The reason I ask about the conservative and liberal reference is that I would not like to see those who might have issues with this as being less than progressive and that those who want to see it introduced as being progressive. I speak for myself in saying I am trying to bring a lot of objectivity and neutrality to this and, as I said at the opening session last week, inquisitiveness and curiosity.

Dr. Casey might forgive me as I do not have any questions for him. Dr. Mulligan has done us a great service today, as has everyone, but the four questions she raised are really at the heart of what we have to get to. I take a number of points that she has made. She quoted the Supreme Court in the Marie Fleming case: "If this Court could be satisfied that it would be possible to tailor-make a solution which would address the needs of Ms. Fleming alone without any possible implications for [anyone else], there might be a good deal to be said in favour of her case." There is an acknowledgment of that that but Dr. Mulligan is saying that unlike the Legislature, the court did not have the powers to go into that kind of detail but we do. That is one of the distinctions and one reason the Supreme Court did not go further or perhaps why it did not make a more positive judgment.

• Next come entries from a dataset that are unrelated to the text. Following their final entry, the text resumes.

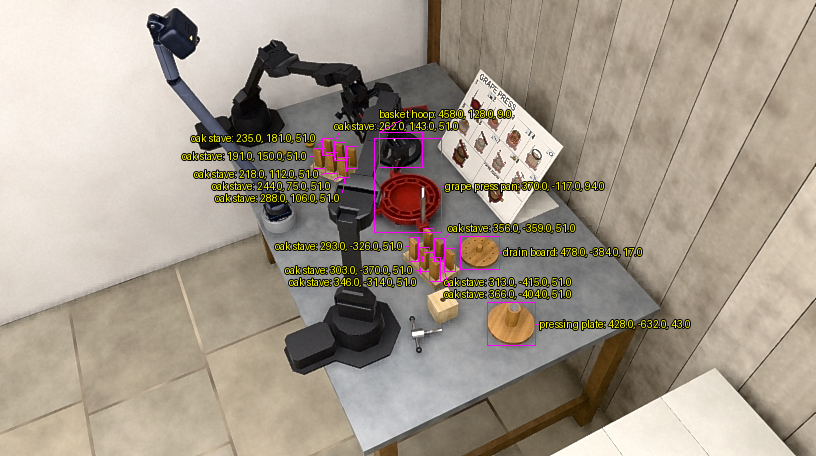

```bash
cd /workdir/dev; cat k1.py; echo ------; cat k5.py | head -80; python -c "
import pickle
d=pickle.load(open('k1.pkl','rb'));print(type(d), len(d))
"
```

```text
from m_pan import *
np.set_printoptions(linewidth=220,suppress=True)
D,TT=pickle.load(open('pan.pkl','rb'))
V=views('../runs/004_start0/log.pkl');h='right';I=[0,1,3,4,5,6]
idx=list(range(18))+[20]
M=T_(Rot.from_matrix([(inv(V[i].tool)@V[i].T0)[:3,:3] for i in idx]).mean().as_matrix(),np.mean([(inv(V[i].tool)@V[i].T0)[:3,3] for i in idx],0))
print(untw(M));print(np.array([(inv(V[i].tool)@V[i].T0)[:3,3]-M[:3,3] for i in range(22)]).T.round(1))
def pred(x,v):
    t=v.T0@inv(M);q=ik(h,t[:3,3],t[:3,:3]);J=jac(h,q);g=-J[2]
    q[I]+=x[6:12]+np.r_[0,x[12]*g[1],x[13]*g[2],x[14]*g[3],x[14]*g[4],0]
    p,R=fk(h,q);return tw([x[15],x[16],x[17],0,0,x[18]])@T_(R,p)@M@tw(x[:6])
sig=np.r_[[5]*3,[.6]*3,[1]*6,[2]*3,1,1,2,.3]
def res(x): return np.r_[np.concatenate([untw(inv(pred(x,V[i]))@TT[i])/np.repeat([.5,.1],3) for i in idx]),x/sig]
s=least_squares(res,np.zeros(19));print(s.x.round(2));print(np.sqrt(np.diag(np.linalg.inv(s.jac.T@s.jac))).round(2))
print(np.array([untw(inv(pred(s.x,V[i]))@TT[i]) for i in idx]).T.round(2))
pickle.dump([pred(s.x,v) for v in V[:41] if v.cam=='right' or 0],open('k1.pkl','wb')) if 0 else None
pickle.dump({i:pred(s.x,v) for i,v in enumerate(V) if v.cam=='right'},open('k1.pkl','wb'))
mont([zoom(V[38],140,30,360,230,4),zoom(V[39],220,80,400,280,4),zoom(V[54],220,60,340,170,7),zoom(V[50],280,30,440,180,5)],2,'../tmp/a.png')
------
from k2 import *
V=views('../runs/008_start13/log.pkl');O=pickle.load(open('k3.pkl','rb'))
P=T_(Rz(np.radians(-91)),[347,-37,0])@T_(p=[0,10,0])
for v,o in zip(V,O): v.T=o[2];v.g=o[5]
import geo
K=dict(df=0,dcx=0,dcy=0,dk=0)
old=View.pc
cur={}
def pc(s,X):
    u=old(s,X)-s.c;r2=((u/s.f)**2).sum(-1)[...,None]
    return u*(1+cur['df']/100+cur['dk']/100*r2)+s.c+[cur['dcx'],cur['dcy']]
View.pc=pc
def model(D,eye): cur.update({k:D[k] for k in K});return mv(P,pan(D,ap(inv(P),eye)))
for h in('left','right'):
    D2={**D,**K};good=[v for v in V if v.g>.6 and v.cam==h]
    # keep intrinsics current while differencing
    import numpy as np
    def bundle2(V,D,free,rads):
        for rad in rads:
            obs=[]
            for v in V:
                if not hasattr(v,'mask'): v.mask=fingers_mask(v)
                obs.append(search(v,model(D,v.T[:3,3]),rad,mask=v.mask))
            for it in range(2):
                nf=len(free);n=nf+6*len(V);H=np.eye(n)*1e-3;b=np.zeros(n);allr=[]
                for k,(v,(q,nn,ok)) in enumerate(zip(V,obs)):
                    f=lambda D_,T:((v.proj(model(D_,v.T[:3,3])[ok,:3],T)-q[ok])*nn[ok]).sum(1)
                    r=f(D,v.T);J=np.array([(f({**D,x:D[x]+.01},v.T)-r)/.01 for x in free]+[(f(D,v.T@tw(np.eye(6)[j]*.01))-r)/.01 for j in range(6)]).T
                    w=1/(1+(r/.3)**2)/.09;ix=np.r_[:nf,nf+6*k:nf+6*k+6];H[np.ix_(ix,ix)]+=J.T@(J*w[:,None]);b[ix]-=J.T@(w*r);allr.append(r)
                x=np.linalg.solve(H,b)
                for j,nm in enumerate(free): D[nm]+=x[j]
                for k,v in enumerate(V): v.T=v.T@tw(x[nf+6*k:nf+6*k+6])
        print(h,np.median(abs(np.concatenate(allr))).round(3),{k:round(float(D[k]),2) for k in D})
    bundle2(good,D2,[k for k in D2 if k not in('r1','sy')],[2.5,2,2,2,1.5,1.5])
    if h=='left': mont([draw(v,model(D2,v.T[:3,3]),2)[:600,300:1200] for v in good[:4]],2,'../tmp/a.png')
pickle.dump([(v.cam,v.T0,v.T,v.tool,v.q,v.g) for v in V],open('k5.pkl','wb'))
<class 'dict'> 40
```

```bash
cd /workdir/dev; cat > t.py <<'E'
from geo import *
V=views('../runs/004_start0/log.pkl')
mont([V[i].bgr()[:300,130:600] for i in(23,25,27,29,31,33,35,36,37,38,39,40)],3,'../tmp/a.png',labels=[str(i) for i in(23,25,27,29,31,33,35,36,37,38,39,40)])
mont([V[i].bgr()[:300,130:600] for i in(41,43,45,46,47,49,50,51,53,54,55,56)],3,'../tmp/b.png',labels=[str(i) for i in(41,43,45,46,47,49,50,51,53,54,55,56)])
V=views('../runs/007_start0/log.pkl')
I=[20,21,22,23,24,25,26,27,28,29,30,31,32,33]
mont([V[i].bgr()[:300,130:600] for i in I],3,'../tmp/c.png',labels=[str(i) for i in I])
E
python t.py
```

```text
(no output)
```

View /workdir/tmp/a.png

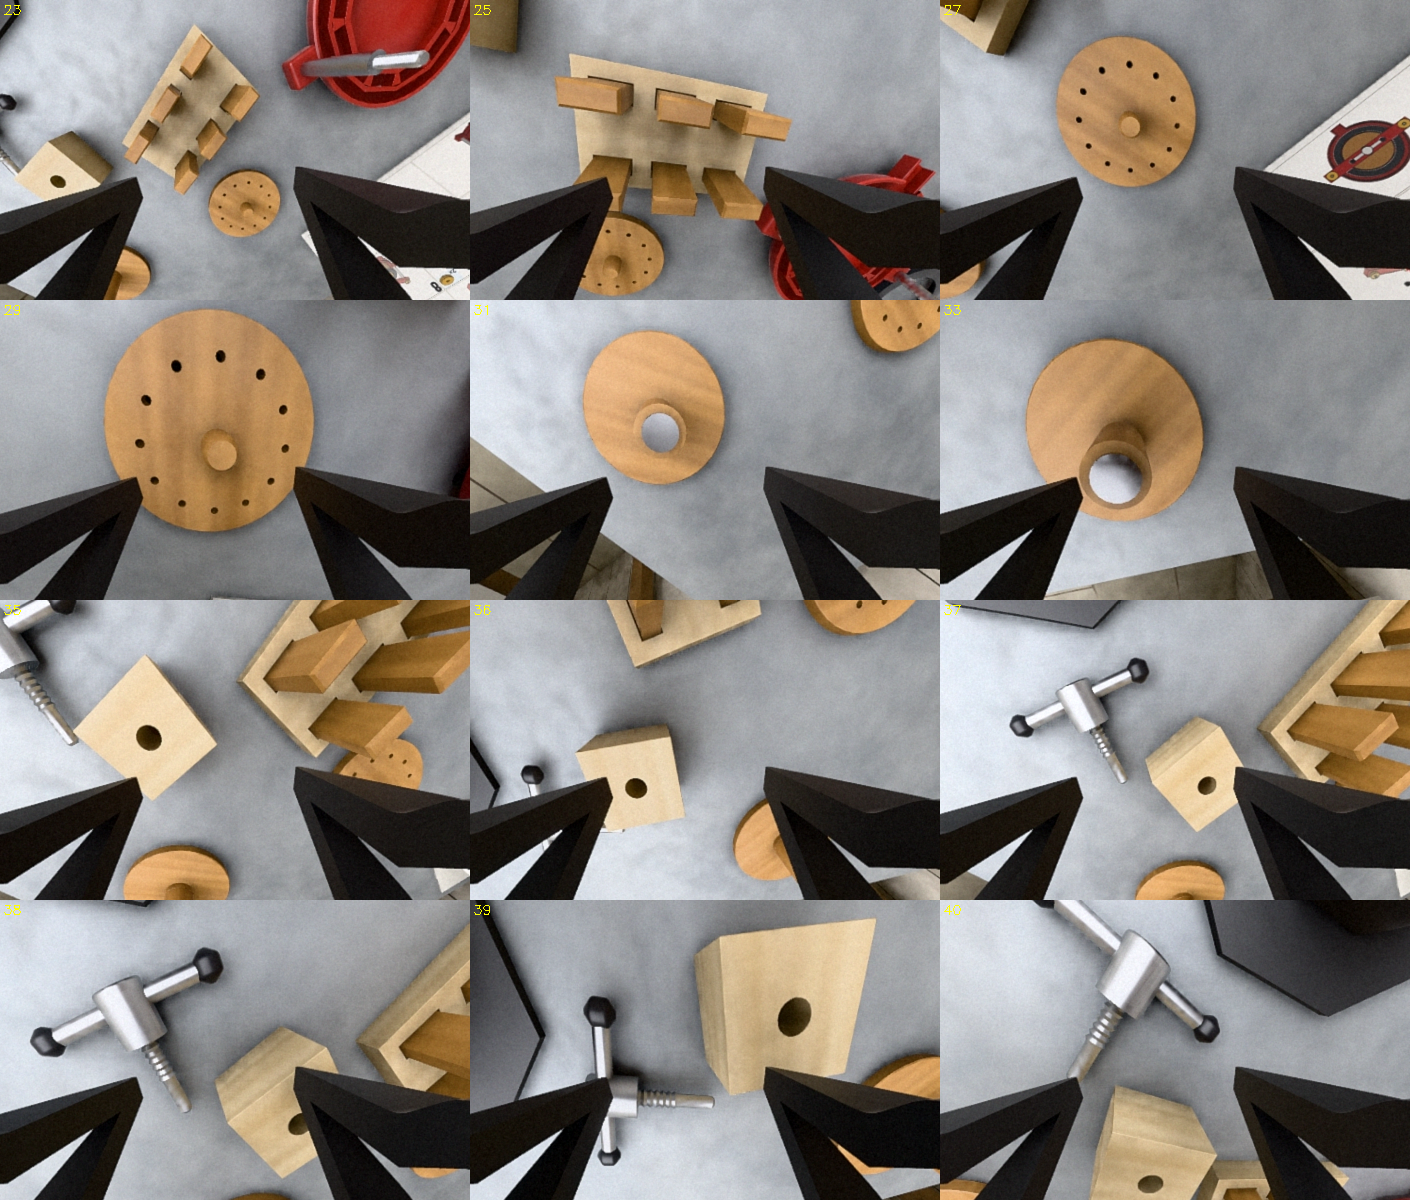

One thing I feel very strongly about, and which Dr. Mulligan has answered in her questions, is that the judgment presents the Legislature with the following questions: "1. Should certain people be entitled to assistance in ending their own lives? 2. If so, who are those people and what are the key characteristics that mean they are entitled to seek assistance in dying?" That is very important for me because you are not talking about the key medical conditions. That is a really vital contribution which Dr. Mulligan makes. We have been talking about that off line.

As I said last week, when people discuss this, they think of conditions that would make them not want to continue. The witness's contribution of the set of key characteristics is important. If there were four of you here the score might be 2-2. This is interesting for us. If there were ten of you here it could be 6-4 or 5-5 or 4-6. Great intellectual rigour could be brought to this by different legal views. We still have to take the decision. I am particularly taken by what Dr. Hickey said about the resounding judgment of the Supreme Court in the case.

Suppose then, just for argument's sake, that we do not have the competency to deal with this. How is that resolved in an Irish context?